Weak convergence rates for Euler-type approximations of semilinear stochastic evolution equations with nonlinear diffusion coefficients

Abstract: Strong convergence rates for time-discrete numerical approximations of semilinear stochastic evolution equations (SEEs) with smooth and regular nonlinearities are well understood in the literature. Weak convergence rates for time-discrete numerical approximations of such SEEs have been investigated since about 12 years and are far away from being well understood: roughly speaking, no essentially sharp weak convergence rates are known for time-discrete numerical approximations of parabolic SEEs with nonlinear diffusion coefficient functions; see Remark 2.3 in [A. Debussche, Weak approximation of stochastic partial differential equations: the nonlinear case, Math. Comp. 80 (2011), no. 273, 89-117] for details.

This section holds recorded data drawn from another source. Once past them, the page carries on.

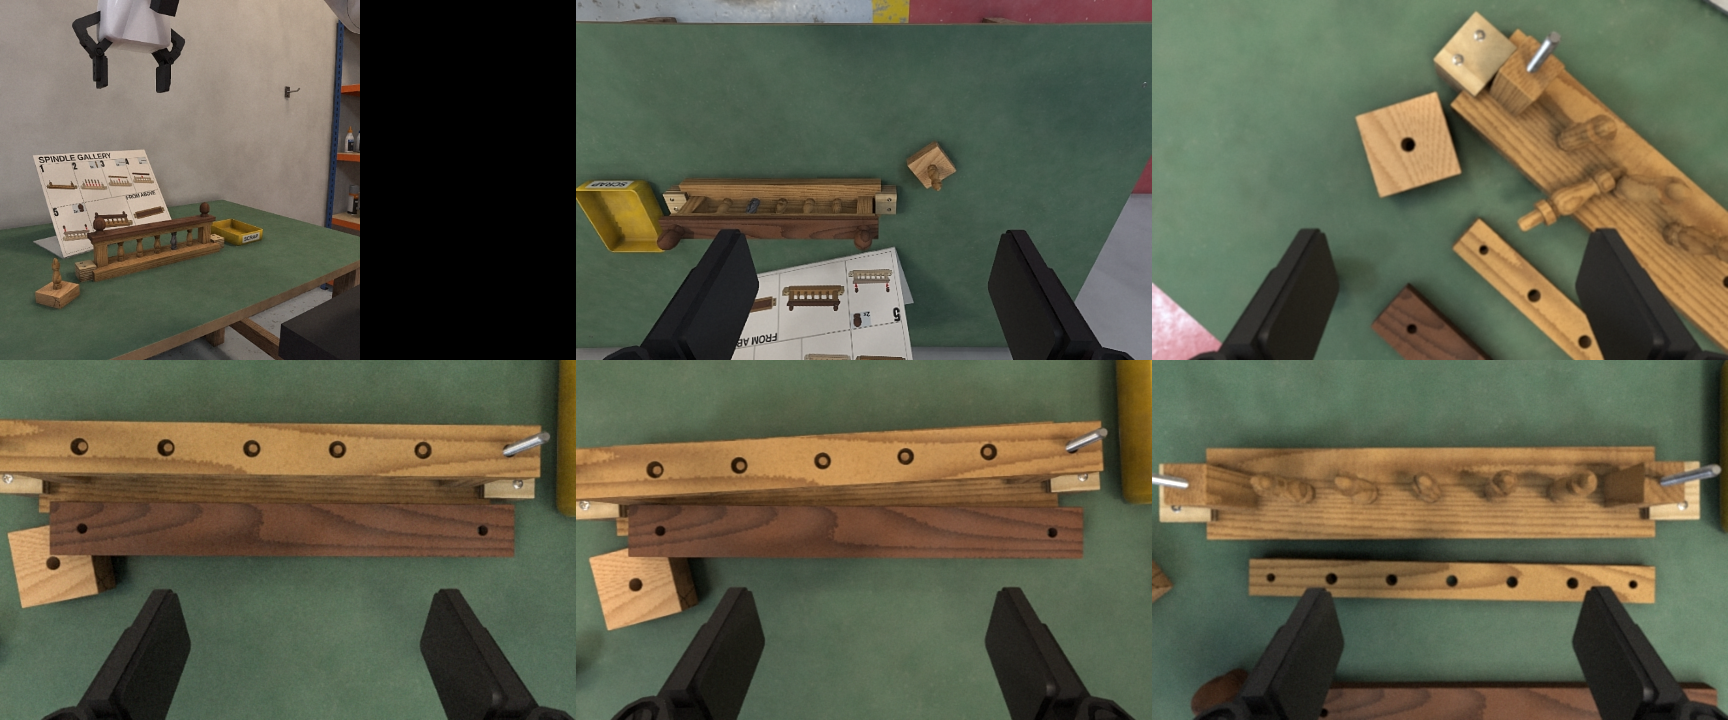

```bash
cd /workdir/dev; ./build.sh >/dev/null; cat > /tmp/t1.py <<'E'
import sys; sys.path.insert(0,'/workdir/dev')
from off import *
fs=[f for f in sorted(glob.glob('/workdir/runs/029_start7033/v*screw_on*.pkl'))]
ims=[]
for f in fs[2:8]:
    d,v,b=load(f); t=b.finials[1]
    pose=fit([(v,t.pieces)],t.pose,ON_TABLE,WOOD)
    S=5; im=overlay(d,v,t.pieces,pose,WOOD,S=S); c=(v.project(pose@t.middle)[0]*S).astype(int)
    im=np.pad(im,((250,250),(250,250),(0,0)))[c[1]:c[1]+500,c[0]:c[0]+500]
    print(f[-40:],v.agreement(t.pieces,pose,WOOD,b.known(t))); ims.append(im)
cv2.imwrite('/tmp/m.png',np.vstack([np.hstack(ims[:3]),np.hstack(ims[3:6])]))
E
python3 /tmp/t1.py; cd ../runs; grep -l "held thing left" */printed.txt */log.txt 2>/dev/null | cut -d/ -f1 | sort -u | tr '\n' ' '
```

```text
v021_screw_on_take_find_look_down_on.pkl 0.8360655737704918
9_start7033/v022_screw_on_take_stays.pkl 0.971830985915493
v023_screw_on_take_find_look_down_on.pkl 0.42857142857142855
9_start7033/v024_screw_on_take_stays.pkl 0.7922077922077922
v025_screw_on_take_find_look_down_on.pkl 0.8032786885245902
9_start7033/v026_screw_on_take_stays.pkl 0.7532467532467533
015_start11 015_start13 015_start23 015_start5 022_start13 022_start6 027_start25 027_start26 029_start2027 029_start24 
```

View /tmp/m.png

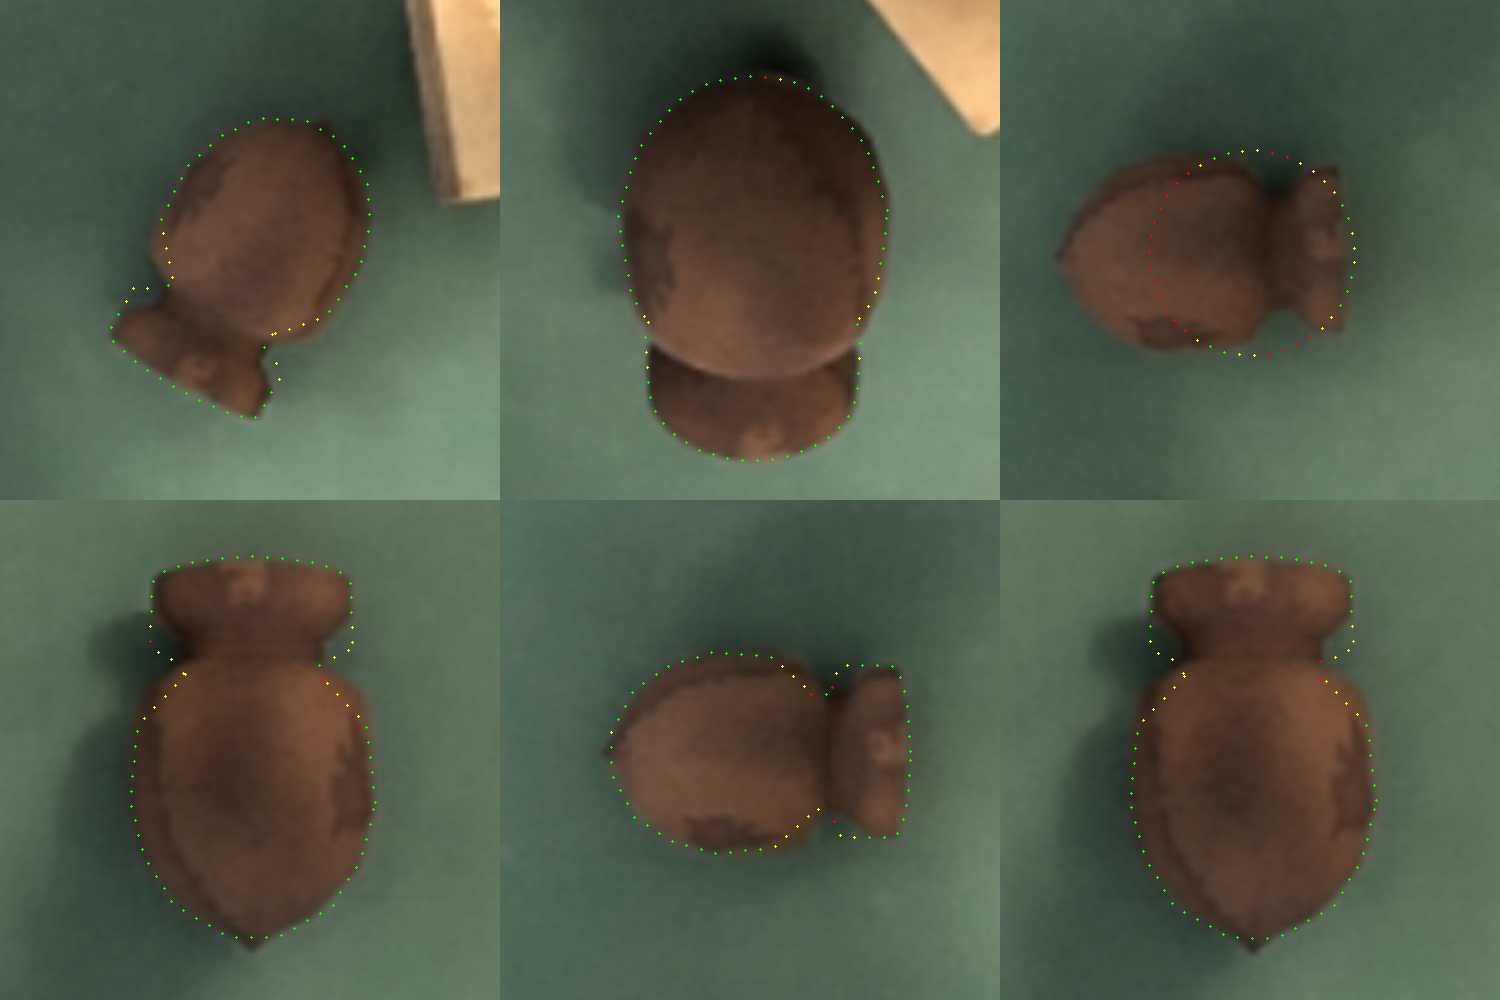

In the recent article [D. Conus, A. Jentzen & R. Kurniawan, Weak convergence rates of spectral Galerkin approximations for SPDEs with nonlinear diffusion coefficients, arXiv:1408.1108] the weak convergence problem emerged from Debussche's article has been solved in the case of spatial spectral Galerkin approximations for semilinear SEEs with nonlinear diffusion coefficient functions. In this article we overcome the problem emerged from Debussche's article in the case of a class of time-discrete Euler-type approximation methods (including exponential and linear-implicit Euler approximations as special cases) and, in particular, we establish essentially sharp weak convergence rates for linear-implicit Euler approximations of semilinear SEEs with nonlinear diffusion coefficient functions. Key ingredients of our approach are applications of a mild It^o type formula and the use of suitable semilinear integrated counterparts of the time-discrete numerical approximation processes.